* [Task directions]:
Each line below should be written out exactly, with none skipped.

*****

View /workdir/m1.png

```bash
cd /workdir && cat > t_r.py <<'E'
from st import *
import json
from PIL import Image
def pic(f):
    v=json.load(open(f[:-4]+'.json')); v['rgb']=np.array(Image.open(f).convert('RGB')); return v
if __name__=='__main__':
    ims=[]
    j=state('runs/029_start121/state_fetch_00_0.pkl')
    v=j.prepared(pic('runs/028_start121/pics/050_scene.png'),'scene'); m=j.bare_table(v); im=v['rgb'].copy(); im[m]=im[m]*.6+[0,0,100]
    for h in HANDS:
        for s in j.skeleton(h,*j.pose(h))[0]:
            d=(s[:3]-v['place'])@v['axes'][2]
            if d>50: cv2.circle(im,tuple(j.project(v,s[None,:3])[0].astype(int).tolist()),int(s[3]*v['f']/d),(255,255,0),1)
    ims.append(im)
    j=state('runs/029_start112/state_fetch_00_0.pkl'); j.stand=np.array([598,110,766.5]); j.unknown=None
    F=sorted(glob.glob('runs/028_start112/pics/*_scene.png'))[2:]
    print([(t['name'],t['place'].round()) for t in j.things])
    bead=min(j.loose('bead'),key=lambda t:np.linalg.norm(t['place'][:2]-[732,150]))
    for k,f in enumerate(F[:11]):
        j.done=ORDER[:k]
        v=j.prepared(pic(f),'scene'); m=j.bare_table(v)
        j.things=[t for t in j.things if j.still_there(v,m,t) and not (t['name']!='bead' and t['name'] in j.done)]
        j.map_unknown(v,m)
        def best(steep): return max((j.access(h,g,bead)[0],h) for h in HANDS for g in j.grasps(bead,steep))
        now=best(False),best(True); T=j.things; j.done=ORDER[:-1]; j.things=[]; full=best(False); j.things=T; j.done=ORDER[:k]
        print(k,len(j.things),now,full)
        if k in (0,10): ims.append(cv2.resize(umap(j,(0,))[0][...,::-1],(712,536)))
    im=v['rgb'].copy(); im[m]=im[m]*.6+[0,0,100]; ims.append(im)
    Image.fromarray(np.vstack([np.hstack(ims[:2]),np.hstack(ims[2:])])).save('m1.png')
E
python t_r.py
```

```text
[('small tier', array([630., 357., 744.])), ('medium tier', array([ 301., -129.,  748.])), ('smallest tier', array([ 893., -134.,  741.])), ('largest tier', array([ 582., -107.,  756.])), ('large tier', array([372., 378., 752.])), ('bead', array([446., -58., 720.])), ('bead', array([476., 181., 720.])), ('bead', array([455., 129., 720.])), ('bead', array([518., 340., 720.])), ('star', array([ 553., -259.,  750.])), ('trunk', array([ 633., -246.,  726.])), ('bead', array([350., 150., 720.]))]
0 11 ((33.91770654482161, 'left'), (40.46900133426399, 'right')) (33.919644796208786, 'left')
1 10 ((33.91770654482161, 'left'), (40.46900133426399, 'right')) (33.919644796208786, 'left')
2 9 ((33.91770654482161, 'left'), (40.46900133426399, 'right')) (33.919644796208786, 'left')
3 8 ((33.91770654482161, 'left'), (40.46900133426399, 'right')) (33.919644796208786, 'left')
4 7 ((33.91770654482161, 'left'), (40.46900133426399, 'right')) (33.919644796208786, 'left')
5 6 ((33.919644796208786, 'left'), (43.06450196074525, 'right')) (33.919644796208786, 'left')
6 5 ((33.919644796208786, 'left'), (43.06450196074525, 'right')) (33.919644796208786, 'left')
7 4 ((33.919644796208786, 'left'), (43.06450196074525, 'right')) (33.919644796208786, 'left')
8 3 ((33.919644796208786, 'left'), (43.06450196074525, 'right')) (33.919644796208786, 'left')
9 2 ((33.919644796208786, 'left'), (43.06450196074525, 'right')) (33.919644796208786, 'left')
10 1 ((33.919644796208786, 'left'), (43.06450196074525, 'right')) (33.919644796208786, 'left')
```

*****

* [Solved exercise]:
View /workdir/m1.png

```bash
cd /workdir && cat > t_r.py <<'E'
from st import *
import json
from PIL import Image
def pic(f):
    v=json.load(open(f[:-4]+'.json')); v['rgb']=np.array(Image.open(f).convert('RGB')); return v
if __name__=='__main__':
    ims=[]
    j=state('runs/029_start121/state_fetch_00_0.pkl')
    v=j.prepared(pic('runs/028_start121/pics/050_scene.png'),'scene'); m=j.bare_table(v); im=v['rgb'].copy(); im[m]=im[m]*.6+[0,0,100]
    for h in HANDS:
        for s in j.skeleton(h,*j.pose(h))[0]:
            d=(s[:3]-v['place'])@v['axes'][2]
            if d>50: cv2.circle(im,tuple(j.project(v,s[None,:3])[0].astype(int).tolist()),int(s[3]*v['f']/d),(255,255,0),1)
    ims.append(im)
    j=state('runs/029_start112/state_fetch_00_0.pkl'); j.stand=np.array([598,110,766.5]); j.unknown=None
    F=sorted(glob.glob('runs/028_start112/pics/*_scene.png'))[2:]
    print([(t['name'],t['place'].round()) for t in j.things])
    bead=min(j.loose('bead'),key=lambda t:np.linalg.norm(t['place'][:2]-[732,150]))
    for k,f in enumerate(F[:11]):
        j.done=ORDER[:k]
        v=j.prepared(pic(f),'scene'); m=j.bare_table(v)
        j.things=[t for t in j.things if j.still_there(v,m,t) and not (t['name']!='bead' and t['name'] in j.done)]
        j.map_unknown(v,m)
        def best(steep): return max((j.access(h,g,bead)[0],h) for h in HANDS for g in j.grasps(bead,steep))
        now=best(False),best(True); T=j.things; j.done=ORDER[:-1]; j.things=[]; full=best(False); j.things=T; j.done=ORDER[:k]
        print(k,len(j.things),now,full)
        if k in (0,10): ims.append(cv2.resize(umap(j,(0,))[0][...,::-1],(712,536)))
    im=v['rgb'].copy(); im[m]=im[m]*.6+[0,0,100]; ims.append(im)
    Image.fromarray(np.vstack([np.hstack(ims[:2]),np.hstack(ims[2:])])).save('m1.png')
E
python t_r.py
```

```text
[('small tier', array([630., 357., 744.])), ('medium tier', array([ 301., -129.,  748.])), ('smallest tier', array([ 893., -134.,  741.])), ('largest tier', array([ 582., -107.,  756.])), ('large tier', array([372., 378., 752.])), ('bead', array([446., -58., 720.])), ('bead', array([476., 181., 720.])), ('bead', array([455., 129., 720.])), ('bead', array([518., 340., 720.])), ('star', array([ 553., -259.,  750.])), ('trunk', array([ 633., -246.,  726.])), ('bead', array([350., 150., 720.]))]
0 11 ((33.91770654482161, 'left'), (40.46900133426399, 'right')) (33.919644796208786, 'left')
1 10 ((33.91770654482161, 'left'), (40.46900133426399, 'right')) (33.919644796208786, 'left')
2 9 ((33.91770654482161, 'left'), (40.46900133426399, 'right')) (33.919644796208786, 'left')
3 8 ((33.91770654482161, 'left'), (40.46900133426399, 'right')) (33.919644796208786, 'left')
4 7 ((33.91770654482161, 'left'), (40.46900133426399, 'right')) (33.919644796208786, 'left')
5 6 ((33.919644796208786, 'left'), (43.06450196074525, 'right')) (33.919644796208786, 'left')
6 5 ((33.919644796208786, 'left'), (43.06450196074525, 'right')) (33.919644796208786, 'left')
7 4 ((33.919644796208786, 'left'), (43.06450196074525, 'right')) (33.919644796208786, 'left')
8 3 ((33.919644796208786, 'left'), (43.06450196074525, 'right')) (33.919644796208786, 'left')
9 2 ((33.919644796208786, 'left'), (43.06450196074525, 'right')) (33.919644796208786, 'left')
10 1 ((33.919644796208786, 'left'), (43.06450196074525, 'right')) (33.919644796208786, 'left')
```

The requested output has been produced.